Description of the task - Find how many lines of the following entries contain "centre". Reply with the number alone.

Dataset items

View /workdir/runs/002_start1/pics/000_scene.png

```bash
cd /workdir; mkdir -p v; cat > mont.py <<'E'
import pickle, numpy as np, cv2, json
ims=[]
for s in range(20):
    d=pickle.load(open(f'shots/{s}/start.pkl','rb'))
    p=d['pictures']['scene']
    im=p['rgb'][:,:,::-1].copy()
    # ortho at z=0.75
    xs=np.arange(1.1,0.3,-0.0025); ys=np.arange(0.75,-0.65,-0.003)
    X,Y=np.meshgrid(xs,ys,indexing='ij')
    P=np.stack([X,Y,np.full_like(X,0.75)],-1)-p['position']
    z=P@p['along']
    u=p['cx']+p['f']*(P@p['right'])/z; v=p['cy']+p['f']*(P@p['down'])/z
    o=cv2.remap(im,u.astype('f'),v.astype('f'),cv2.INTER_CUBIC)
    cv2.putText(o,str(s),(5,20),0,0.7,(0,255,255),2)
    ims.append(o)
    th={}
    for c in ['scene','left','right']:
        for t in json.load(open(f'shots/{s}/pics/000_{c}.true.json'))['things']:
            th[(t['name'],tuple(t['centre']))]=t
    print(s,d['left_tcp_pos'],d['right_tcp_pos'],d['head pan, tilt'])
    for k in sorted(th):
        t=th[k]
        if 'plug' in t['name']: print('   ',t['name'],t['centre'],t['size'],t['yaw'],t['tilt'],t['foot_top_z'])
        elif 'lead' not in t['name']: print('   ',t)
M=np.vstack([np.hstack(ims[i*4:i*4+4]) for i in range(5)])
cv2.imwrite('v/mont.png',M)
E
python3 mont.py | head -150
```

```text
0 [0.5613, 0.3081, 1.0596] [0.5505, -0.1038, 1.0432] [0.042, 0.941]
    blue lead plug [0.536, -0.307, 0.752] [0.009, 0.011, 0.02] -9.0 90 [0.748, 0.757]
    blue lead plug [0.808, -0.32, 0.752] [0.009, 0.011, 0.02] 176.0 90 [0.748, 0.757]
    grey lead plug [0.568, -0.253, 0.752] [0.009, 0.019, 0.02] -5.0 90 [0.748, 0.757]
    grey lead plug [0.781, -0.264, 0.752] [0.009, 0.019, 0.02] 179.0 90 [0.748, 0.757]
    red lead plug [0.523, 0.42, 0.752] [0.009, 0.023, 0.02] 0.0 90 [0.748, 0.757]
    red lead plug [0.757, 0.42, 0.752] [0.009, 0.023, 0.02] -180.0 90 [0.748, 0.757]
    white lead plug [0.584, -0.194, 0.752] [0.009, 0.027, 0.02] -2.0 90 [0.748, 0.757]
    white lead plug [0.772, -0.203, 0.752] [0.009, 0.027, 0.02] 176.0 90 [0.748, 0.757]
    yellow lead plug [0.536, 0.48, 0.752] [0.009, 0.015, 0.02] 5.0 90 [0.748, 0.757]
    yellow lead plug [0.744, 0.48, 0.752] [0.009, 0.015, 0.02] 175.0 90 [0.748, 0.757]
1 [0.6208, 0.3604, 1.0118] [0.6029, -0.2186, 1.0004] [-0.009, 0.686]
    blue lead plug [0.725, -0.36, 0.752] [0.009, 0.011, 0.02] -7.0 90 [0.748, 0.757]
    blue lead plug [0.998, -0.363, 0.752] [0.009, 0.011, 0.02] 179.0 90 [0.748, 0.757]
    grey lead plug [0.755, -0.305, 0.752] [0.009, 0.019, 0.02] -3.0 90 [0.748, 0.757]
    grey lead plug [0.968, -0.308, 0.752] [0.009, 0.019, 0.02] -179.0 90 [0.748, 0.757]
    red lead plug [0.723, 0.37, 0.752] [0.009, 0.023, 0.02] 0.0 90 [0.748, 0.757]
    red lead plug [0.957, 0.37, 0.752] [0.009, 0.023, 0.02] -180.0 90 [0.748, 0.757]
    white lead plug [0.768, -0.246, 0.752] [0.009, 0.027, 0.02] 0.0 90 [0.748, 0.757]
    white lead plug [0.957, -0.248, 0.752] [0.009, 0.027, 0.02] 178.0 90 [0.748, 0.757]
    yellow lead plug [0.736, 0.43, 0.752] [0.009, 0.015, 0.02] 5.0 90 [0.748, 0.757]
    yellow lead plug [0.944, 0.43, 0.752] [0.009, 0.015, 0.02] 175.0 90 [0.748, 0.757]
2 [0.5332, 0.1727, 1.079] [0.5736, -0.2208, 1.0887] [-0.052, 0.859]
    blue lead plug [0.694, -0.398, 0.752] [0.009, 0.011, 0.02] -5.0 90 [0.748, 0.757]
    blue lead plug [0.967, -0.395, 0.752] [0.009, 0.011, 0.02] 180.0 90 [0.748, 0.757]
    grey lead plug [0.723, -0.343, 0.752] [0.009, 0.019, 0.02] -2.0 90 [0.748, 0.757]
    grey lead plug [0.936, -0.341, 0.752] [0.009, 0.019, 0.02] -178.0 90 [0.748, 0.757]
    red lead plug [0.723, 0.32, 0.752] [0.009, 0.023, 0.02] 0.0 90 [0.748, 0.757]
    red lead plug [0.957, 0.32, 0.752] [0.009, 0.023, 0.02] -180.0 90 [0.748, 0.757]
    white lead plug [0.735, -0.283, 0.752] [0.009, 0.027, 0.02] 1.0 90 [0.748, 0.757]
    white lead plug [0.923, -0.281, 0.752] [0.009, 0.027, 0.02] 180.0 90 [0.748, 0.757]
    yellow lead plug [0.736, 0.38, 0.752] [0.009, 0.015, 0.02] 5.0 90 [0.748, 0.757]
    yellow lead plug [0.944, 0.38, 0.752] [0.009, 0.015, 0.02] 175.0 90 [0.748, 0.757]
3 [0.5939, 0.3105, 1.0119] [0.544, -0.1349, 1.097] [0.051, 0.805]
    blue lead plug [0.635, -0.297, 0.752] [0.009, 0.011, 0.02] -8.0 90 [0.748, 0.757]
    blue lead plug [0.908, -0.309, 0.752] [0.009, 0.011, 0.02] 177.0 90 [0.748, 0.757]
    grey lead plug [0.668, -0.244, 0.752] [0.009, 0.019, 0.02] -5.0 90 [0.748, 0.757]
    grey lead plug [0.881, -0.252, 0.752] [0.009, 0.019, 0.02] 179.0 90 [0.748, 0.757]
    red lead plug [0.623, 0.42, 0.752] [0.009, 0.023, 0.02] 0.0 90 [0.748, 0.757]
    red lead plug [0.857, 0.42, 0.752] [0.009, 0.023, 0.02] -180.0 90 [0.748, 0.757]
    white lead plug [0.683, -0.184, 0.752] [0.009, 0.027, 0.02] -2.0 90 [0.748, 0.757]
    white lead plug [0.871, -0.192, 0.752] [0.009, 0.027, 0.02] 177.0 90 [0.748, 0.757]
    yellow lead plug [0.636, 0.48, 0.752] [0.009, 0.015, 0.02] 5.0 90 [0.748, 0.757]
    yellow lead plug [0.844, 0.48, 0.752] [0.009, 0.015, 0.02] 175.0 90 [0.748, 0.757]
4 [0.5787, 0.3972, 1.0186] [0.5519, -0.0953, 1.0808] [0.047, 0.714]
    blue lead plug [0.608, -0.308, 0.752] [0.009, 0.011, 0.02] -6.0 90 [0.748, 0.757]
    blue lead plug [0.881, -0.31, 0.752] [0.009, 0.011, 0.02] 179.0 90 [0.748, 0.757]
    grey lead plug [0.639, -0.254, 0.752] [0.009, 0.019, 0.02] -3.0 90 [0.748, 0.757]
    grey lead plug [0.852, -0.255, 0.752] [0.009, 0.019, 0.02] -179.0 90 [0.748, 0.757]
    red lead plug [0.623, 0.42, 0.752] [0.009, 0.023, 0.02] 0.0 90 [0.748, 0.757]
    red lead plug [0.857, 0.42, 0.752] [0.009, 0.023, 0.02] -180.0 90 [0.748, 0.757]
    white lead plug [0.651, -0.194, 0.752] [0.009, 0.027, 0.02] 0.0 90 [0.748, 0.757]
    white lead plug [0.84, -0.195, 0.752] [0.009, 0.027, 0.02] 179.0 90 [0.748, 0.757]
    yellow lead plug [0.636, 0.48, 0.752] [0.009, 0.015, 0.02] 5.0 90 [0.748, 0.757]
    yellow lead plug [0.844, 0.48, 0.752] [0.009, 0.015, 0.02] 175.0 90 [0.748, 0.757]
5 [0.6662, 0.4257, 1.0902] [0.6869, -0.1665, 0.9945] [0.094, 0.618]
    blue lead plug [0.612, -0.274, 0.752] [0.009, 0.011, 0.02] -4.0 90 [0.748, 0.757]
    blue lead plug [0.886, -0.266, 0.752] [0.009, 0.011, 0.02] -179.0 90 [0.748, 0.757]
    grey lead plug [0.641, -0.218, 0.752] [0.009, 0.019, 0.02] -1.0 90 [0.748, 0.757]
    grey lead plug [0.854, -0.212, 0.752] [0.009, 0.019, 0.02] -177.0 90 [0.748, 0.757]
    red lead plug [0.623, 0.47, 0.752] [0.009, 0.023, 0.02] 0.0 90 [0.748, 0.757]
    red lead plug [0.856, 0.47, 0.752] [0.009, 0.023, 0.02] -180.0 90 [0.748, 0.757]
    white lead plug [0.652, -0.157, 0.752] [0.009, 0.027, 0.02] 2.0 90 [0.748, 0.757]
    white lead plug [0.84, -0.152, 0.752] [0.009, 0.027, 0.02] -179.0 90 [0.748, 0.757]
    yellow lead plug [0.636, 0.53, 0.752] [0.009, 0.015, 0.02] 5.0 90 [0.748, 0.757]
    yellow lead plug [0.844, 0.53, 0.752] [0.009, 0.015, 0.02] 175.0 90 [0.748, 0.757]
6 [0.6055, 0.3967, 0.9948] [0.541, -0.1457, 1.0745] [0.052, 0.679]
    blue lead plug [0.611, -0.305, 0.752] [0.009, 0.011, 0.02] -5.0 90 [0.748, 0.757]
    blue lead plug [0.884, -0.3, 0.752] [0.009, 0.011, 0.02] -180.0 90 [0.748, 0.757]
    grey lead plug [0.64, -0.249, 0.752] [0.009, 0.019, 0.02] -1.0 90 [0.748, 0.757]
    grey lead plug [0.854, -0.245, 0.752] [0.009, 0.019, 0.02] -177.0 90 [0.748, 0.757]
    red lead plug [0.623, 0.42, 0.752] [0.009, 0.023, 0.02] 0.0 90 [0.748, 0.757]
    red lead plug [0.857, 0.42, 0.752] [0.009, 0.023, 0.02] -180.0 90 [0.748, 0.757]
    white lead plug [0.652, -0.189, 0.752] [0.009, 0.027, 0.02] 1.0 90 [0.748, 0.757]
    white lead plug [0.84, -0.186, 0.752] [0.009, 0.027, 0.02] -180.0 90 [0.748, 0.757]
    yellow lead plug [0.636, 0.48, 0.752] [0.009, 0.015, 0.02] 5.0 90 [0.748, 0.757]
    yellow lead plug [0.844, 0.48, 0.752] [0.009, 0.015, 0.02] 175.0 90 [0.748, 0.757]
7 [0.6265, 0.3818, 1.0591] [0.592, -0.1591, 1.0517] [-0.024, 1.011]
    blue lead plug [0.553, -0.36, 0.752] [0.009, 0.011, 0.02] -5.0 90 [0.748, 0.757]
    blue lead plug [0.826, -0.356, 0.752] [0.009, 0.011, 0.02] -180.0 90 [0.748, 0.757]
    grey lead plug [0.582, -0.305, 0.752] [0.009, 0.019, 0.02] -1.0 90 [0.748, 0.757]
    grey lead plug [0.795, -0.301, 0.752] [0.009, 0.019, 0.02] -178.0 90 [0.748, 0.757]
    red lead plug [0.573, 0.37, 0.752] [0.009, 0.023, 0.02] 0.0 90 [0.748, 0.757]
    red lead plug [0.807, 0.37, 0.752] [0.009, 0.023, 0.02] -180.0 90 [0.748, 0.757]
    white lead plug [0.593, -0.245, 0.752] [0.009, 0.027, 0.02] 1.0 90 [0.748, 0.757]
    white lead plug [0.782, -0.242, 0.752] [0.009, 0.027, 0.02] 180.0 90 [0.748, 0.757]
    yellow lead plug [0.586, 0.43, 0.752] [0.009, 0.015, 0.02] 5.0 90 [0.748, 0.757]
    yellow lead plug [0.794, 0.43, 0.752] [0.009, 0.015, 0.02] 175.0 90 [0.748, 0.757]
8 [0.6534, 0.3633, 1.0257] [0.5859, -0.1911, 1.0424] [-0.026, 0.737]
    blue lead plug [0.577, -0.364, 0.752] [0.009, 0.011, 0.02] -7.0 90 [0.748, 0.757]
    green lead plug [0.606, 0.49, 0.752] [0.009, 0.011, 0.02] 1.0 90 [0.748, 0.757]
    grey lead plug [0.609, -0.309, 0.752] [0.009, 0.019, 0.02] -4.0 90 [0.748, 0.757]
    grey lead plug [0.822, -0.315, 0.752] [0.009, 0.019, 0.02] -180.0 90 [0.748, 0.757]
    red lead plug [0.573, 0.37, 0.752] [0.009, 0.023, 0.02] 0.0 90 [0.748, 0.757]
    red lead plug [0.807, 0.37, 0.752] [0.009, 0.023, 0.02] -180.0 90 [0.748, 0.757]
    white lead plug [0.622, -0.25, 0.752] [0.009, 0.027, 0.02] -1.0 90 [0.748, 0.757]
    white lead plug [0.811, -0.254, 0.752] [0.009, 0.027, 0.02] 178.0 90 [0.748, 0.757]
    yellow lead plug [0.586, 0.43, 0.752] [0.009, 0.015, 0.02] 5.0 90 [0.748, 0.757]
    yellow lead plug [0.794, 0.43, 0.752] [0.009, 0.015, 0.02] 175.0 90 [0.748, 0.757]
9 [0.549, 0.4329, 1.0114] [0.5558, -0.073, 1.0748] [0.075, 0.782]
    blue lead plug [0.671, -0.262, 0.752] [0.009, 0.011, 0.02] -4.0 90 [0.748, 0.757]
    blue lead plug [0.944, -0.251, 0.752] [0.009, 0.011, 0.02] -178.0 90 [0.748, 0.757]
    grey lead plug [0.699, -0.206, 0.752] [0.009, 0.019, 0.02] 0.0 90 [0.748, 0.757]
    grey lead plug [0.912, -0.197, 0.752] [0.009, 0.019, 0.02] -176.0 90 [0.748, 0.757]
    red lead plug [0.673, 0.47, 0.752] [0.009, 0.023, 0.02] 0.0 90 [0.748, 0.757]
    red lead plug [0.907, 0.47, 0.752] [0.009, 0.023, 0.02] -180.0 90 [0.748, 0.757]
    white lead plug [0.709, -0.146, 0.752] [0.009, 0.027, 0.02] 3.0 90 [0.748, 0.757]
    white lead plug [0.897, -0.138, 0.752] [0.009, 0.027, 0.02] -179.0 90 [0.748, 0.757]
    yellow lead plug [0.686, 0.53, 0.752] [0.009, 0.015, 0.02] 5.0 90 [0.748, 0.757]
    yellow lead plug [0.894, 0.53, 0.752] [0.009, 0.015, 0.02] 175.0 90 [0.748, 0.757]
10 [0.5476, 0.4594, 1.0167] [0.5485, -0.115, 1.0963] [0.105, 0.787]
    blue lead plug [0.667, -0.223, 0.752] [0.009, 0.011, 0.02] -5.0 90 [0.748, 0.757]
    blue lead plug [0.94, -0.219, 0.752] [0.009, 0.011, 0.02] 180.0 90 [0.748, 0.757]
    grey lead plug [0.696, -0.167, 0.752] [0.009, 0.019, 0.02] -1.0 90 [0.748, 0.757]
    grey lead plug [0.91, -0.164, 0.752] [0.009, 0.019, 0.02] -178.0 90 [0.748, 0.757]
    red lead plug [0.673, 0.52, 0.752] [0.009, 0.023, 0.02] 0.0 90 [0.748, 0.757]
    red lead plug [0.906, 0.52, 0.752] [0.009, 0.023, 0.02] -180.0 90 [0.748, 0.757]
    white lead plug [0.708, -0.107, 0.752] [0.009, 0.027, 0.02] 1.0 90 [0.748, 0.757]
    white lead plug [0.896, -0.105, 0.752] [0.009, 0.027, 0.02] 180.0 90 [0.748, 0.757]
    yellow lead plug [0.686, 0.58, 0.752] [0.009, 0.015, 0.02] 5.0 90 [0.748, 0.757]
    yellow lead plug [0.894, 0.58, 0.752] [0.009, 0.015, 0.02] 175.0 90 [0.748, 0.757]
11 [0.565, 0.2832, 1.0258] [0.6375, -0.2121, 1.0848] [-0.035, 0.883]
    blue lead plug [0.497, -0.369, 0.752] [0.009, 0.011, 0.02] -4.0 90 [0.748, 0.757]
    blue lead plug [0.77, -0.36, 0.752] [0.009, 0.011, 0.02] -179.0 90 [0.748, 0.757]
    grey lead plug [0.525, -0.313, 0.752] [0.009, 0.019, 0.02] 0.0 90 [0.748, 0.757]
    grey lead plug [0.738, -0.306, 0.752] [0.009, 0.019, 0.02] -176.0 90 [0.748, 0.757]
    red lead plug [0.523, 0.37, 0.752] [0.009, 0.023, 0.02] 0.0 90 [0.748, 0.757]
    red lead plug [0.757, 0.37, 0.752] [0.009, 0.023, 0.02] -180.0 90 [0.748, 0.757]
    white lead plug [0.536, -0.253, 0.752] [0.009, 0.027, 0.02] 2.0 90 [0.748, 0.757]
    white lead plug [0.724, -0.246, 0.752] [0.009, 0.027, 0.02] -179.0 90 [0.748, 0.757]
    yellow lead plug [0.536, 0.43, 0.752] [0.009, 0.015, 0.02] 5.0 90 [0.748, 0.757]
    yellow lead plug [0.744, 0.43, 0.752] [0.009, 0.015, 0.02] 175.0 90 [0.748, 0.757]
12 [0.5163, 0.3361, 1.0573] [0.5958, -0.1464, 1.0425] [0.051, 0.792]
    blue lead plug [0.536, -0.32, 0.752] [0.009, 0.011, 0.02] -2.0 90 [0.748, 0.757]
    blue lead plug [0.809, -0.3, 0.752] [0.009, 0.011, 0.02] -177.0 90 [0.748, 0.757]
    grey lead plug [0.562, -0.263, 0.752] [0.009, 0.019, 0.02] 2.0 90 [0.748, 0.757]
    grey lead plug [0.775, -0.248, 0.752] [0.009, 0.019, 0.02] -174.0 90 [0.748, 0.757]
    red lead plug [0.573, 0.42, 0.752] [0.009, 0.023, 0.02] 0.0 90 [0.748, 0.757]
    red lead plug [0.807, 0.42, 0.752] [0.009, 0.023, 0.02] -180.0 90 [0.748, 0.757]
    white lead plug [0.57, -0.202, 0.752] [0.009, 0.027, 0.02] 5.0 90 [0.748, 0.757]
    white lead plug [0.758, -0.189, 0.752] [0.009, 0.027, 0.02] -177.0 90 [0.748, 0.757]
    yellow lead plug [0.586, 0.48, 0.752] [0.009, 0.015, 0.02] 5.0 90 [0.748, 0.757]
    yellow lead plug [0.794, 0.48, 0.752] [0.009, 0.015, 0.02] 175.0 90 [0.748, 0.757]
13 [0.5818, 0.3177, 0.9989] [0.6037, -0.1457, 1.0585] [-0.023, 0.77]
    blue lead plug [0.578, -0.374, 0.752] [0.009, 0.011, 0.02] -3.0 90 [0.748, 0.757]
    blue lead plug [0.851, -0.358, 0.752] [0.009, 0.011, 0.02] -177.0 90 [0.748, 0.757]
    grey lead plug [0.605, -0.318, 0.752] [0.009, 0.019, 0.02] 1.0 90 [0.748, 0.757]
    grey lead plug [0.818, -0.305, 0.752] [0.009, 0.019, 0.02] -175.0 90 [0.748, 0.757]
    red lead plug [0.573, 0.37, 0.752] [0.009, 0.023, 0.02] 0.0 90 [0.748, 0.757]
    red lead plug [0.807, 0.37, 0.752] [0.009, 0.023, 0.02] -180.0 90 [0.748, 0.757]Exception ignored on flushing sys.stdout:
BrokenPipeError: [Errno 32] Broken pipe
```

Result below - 2